If you are looking for ethical flowers for your wedding or event, research which flowers in your area are seasonal during the month of your event. In Canada seasonal flowers include:

  • Spring: peonies, lilacs, hydrangea, sweet peas, cherry blossoms, daffodils, tulips, lilies, spray mums
  • Summer: sunflowers, gerbera daisies, stock, calla lilies, delphiniums, iris, dahlias, bells of Ireland, gladiolus
  • Autumn: asters, chrysanthemums, hydrangeas, marigolds, snapdragons, autumn leaves, pumpkins
  • Winter: ivy, evergreens, willow branches, poinsettias, star of bethlehem, disbuds, lilies, gerbera daisies, cymbidium orchids

A good place to start looking for local and seasonal flowers is a florist at your local farmer’s market.

You can also keep an eye on your friends or neighbour’s gardens to see what flowers they might let you use for your special event. For example, in late June peonies are blossoming everywhere in Calgary! With a humble ask of peony-growing friends, you could add an eco-friendly and affordable floral touch to your home or event.

3. Ask Your Local Florist

Ask your florist:

Is any of your stock fair trade, local or organic?

Where do you source your flowers from, and why?

Are you currently carrying flowers that are seasonal in Canada?

If the florist you are talking to has no idea about the story behind their flowers, your questions can help encourage them to do some research and consider stocking flowers that support a love for people and the planet.
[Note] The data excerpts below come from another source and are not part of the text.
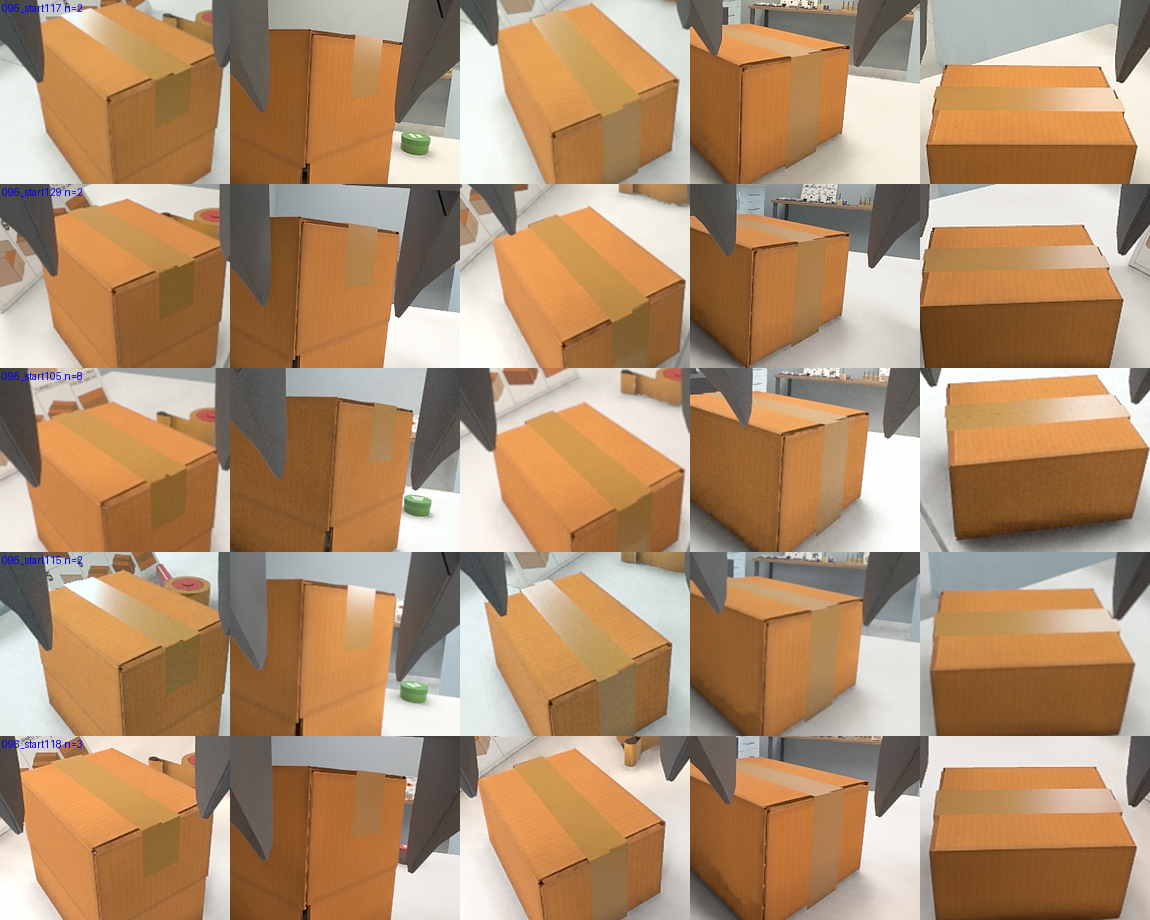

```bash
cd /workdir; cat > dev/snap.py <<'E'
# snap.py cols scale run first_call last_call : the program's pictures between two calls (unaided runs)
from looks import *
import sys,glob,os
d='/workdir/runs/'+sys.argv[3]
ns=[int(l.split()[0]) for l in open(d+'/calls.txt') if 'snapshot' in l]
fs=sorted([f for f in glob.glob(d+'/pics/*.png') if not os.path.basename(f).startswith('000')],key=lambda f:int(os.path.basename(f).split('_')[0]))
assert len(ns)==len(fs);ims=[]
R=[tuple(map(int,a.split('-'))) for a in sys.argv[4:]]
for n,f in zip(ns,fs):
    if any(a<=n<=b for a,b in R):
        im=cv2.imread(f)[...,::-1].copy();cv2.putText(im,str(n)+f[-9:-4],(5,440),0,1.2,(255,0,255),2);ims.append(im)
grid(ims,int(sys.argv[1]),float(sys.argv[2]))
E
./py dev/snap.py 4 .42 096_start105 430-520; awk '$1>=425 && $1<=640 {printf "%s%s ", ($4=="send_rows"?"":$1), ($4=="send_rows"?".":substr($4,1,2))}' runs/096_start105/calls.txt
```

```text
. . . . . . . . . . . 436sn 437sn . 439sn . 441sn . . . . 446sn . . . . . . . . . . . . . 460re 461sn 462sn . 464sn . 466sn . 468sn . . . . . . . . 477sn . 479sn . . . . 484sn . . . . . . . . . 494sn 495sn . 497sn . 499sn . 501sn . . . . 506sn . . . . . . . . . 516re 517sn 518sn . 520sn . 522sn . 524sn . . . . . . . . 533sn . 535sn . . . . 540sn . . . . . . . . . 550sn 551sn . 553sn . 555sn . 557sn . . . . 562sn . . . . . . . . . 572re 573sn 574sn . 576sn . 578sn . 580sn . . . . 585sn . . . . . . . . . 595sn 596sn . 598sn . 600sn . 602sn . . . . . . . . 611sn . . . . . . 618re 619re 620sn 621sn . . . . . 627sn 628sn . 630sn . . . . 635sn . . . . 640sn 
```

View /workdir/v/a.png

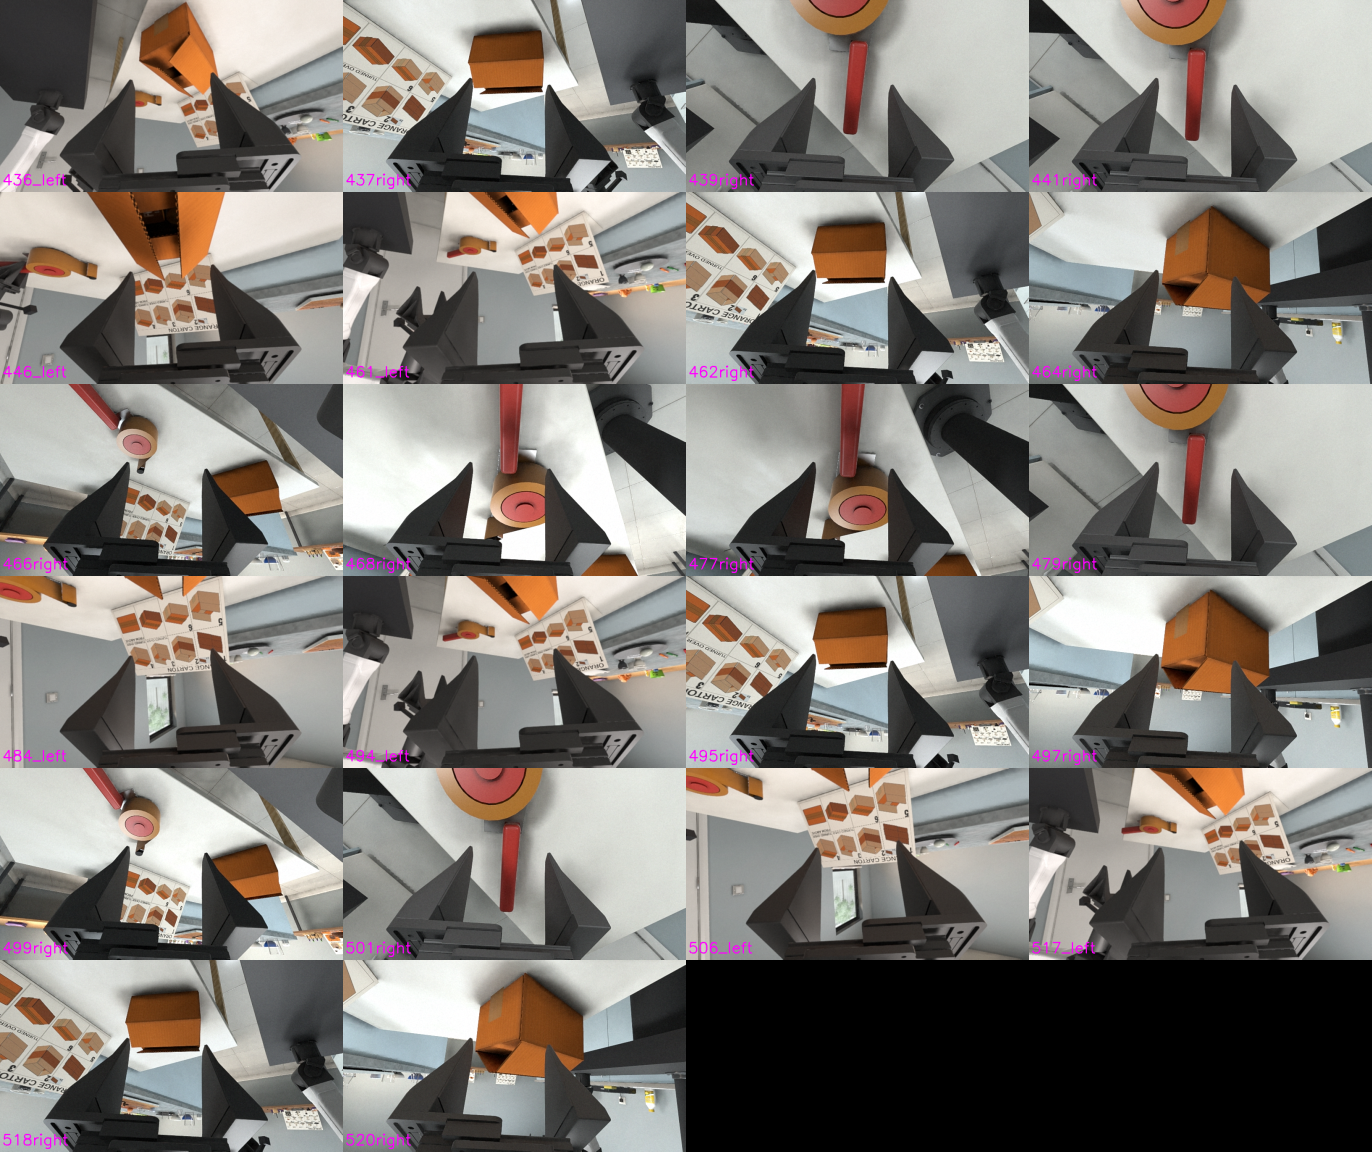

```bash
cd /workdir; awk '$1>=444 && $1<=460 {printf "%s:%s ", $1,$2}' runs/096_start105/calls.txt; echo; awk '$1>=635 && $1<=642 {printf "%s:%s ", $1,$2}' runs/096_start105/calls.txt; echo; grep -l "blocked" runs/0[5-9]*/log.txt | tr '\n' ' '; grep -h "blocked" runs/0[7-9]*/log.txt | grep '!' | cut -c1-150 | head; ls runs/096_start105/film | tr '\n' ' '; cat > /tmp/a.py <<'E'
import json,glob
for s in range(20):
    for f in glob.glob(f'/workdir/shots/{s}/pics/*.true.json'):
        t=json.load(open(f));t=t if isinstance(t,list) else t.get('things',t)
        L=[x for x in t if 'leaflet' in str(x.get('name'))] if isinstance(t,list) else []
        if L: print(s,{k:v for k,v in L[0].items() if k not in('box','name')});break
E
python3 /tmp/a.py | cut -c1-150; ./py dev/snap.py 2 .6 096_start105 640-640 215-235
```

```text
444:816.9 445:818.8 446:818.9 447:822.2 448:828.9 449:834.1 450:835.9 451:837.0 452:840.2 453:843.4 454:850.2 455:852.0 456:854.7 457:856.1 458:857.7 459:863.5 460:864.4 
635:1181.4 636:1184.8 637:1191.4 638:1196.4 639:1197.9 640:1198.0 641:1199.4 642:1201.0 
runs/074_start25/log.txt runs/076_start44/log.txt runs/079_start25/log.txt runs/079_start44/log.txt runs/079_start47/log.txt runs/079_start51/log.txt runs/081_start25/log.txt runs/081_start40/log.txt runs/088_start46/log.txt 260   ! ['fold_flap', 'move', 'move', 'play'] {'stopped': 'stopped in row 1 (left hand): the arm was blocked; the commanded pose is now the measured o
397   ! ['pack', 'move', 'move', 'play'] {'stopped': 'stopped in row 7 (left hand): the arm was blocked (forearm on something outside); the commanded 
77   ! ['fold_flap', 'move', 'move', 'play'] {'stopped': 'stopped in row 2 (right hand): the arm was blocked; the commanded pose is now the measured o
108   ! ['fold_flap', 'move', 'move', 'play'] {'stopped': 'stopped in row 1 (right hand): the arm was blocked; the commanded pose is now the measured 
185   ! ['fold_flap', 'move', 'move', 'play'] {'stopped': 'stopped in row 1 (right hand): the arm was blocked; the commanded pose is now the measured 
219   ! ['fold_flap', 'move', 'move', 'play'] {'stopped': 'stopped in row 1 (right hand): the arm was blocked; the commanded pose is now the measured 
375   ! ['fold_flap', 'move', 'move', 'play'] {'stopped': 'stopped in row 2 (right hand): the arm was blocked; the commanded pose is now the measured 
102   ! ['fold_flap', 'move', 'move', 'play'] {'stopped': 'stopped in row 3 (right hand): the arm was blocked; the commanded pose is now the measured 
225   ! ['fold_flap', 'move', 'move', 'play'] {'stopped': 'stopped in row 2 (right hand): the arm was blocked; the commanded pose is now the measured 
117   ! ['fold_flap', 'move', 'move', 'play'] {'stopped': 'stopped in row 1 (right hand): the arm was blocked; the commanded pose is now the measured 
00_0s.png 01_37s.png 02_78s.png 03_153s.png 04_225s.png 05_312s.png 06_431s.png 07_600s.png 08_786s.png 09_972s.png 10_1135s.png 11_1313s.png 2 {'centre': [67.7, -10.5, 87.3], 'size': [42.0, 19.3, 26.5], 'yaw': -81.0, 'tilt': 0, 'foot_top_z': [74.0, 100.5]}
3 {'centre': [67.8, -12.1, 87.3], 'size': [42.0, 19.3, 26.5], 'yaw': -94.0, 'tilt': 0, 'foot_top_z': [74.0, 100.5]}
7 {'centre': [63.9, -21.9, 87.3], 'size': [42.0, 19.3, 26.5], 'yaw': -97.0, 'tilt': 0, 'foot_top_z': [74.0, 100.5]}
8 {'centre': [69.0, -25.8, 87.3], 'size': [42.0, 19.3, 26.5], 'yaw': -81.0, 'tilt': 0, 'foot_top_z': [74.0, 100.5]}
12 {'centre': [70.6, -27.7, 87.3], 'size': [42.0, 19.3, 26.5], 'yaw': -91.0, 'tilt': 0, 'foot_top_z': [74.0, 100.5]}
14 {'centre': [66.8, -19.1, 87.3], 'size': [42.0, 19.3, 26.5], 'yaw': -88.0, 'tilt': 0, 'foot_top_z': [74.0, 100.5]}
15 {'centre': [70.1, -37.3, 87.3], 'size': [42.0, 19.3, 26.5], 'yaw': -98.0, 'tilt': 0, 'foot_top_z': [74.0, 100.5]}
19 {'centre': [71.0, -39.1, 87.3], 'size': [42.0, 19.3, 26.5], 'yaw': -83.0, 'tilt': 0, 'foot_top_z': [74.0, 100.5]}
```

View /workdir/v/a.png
My New Neighbour-approved florists in Calgary:

Fall for Florals - supporting Canadian grown flowers for weddings and events. (Also the florist Shelby hired for her wedding)

Antheia Floral Boutique - the only floral shop in Calgary specifically dedicated to sourcing ethical flowers.

Amborella - supporting Canadian grown flowers for delivery, weekly floral subscriptions, workshops and events.

Flowers at the Market YYC -  a shop selling local and seasonal flowers at the Calgary Farmer’s market. 95% of their flowers are sourced from BC, including their potted plants and orchids.

Ethical florists across Canada:

Western Canada: Florist Supply 

Vancouver: Studio Full Bloom 

Toronto: Ecostems

Montreal: Floralia

 Photo:  @miltonphoto

Photo: @miltonphoto


4. Choose Hardy Breeds

Hardy flowers have a long vase life, require less temperature regulation than a delicate flower, and are easy to care for. This means they will last longer and require less energy input during transport.

Examples of hardy flowers:

Chrysanthemums

Daisies

Carnations

Craspedia

Succulents

Tropical Flowers (lilies, birds of paradise, ginger)

 Photo:  @heyvian

Photo: @heyvian


5. Buy Potted Plants

A potted plant will last much longer than cut flowers and some even improve air quality. The gift of a potted plant, like a low maintenance succulent or friendly fern, can bring beauty to your loved ones lives much longer than a bouquet will.

We’ve also been noticing a trend of potted succulents at weddings - a gorgeous and sustainable decor choice!

All florals pictured in this post are by Fall for Florals.